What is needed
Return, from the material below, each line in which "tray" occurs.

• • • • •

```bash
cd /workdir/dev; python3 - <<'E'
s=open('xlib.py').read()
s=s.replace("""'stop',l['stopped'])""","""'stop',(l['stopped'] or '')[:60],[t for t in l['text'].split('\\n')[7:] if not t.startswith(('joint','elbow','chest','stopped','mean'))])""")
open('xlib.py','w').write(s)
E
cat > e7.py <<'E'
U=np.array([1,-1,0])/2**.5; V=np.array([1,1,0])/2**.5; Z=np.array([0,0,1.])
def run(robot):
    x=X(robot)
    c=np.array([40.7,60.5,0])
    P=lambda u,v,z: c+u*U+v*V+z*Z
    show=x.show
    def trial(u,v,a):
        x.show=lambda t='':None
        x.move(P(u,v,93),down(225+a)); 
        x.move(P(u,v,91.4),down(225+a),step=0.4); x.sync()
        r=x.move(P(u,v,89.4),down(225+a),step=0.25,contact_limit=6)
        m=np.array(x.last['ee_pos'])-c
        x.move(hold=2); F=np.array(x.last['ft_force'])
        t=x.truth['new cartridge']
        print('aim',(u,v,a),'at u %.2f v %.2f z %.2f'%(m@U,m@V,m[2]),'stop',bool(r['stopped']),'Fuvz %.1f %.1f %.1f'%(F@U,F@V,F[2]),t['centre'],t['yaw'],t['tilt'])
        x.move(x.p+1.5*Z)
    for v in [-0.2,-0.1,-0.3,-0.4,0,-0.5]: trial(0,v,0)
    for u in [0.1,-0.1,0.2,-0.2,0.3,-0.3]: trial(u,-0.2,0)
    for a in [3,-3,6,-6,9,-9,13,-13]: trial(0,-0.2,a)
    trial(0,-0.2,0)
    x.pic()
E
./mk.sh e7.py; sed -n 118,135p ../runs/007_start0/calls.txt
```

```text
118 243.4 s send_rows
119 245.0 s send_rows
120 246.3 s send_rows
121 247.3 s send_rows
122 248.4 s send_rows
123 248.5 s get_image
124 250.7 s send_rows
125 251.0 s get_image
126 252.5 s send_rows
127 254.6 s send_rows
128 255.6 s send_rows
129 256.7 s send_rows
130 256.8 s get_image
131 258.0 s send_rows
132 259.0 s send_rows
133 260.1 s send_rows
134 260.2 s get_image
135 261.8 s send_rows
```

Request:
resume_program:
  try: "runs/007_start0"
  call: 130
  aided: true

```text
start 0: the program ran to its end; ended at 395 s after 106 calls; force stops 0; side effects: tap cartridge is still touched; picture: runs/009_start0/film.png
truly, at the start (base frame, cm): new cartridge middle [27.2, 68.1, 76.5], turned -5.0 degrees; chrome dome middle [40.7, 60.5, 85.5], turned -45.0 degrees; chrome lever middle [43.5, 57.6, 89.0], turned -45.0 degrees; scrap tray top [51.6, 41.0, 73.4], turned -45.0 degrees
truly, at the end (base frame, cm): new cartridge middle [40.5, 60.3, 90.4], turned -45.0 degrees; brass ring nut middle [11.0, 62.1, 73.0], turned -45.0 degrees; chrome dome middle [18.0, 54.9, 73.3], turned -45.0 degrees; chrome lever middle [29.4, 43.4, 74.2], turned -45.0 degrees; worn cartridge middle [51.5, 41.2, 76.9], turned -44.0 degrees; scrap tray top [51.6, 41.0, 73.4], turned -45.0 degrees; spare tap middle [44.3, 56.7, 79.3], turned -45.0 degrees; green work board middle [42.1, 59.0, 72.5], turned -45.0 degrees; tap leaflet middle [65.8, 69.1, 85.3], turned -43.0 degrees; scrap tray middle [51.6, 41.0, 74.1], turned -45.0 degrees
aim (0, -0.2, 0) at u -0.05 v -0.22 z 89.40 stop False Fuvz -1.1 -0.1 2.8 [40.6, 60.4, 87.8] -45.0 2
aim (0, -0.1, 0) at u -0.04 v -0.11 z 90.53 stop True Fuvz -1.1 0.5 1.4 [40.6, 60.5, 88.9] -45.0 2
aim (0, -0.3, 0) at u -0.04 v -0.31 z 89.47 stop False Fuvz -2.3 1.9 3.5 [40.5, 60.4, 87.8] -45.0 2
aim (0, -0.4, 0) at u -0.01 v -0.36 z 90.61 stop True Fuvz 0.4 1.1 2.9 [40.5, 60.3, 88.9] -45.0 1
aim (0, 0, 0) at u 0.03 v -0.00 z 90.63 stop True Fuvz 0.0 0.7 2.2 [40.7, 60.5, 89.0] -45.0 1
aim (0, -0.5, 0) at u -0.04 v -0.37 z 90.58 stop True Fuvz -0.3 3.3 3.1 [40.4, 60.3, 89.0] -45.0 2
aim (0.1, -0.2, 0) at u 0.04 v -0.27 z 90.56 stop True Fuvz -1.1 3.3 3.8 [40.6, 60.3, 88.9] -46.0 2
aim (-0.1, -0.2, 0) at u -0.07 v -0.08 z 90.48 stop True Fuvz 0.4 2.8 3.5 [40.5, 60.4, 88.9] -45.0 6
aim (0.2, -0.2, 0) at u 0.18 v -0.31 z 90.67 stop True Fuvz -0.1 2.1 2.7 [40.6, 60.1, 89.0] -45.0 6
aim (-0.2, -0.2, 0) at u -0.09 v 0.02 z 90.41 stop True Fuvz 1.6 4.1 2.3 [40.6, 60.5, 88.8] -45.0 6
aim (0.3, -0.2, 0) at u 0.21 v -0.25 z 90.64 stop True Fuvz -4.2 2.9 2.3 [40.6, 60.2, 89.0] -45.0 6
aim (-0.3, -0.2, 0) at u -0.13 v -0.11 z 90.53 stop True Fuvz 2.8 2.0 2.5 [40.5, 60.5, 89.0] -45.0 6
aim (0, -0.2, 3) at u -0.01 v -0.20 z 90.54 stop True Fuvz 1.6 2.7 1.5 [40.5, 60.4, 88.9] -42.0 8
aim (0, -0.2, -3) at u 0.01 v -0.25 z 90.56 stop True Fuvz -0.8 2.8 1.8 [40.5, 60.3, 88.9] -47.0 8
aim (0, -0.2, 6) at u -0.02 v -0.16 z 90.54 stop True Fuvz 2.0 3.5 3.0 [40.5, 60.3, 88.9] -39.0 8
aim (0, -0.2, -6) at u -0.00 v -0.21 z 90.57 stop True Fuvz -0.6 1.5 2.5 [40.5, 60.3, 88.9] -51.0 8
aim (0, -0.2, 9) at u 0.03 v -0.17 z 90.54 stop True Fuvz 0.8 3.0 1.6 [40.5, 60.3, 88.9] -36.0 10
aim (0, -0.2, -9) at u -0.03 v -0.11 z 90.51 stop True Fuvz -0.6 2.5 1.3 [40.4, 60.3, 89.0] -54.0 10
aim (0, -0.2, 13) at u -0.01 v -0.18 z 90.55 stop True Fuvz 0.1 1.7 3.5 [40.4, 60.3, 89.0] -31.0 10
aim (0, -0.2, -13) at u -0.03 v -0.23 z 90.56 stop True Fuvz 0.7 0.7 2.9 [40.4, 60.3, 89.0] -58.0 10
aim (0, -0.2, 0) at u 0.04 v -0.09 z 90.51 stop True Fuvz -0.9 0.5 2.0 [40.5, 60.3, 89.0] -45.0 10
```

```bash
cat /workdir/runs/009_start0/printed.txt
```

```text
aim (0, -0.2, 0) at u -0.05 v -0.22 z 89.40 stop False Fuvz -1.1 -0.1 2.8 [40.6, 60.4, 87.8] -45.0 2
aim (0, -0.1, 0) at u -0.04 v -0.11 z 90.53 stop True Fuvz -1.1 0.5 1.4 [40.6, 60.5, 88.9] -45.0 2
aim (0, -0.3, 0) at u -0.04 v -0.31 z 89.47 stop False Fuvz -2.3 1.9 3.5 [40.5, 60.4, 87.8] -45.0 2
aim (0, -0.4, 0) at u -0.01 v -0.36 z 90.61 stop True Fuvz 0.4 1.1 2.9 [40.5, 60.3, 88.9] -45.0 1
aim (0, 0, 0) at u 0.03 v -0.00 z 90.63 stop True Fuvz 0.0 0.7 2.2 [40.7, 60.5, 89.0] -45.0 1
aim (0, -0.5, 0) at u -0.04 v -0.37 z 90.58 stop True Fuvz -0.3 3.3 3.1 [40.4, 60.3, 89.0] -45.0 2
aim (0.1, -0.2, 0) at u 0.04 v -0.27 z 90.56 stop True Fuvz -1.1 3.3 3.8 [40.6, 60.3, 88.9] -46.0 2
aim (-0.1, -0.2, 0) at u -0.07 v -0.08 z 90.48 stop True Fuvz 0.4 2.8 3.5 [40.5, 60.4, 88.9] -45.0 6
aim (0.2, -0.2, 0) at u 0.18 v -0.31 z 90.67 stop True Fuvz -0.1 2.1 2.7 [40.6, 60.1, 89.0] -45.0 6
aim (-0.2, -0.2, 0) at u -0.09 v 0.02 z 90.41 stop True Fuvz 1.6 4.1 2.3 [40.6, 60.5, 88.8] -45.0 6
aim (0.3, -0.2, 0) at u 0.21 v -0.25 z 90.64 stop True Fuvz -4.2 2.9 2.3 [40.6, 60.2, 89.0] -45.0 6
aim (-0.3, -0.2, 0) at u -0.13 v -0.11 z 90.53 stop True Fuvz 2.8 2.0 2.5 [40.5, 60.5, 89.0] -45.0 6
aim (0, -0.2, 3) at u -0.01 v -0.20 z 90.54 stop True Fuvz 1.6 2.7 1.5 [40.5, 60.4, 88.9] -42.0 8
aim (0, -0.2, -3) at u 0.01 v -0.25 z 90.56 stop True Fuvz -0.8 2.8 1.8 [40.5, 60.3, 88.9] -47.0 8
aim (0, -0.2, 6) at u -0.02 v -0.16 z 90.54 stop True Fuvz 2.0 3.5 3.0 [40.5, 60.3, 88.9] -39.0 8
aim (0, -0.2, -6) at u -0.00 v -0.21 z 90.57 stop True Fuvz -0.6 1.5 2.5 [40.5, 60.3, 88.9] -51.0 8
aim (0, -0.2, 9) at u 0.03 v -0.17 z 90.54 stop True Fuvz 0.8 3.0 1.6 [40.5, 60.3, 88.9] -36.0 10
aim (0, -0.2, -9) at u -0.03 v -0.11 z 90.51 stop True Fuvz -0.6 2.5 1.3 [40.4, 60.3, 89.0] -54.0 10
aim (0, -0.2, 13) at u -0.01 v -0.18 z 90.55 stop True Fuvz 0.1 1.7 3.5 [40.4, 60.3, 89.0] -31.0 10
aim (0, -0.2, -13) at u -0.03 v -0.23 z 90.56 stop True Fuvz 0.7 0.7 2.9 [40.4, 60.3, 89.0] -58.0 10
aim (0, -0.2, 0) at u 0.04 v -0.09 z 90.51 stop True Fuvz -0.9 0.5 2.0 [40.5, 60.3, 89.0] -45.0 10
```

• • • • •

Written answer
truly, at the start (base frame, cm): new cartridge middle [27.2, 68.1, 76.5], turned -5.0 degrees; chrome dome middle [40.7, 60.5, 85.5], turned -45.0 degrees; chrome lever middle [43.5, 57.6, 89.0], turned -45.0 degrees; scrap tray top [51.6, 41.0, 73.4], turned -45.0 degrees
truly, at the end (base frame, cm): new cartridge middle [40.5, 60.3, 90.4], turned -45.0 degrees; brass ring nut middle [11.0, 62.1, 73.0], turned -45.0 degrees; chrome dome middle [18.0, 54.9, 73.3], turned -45.0 degrees; chrome lever middle [29.4, 43.4, 74.2], turned -45.0 degrees; worn cartridge middle [51.5, 41.2, 76.9], turned -44.0 degrees; scrap tray top [51.6, 41.0, 73.4], turned -45.0 degrees; spare tap middle [44.3, 56.7, 79.3], turned -45.0 degrees; green work board middle [42.1, 59.0, 72.5], turned -45.0 degrees; tap leaflet middle [65.8, 69.1, 85.3], turned -43.0 degrees; scrap tray middle [51.6, 41.0, 74.1], turned -45.0 degrees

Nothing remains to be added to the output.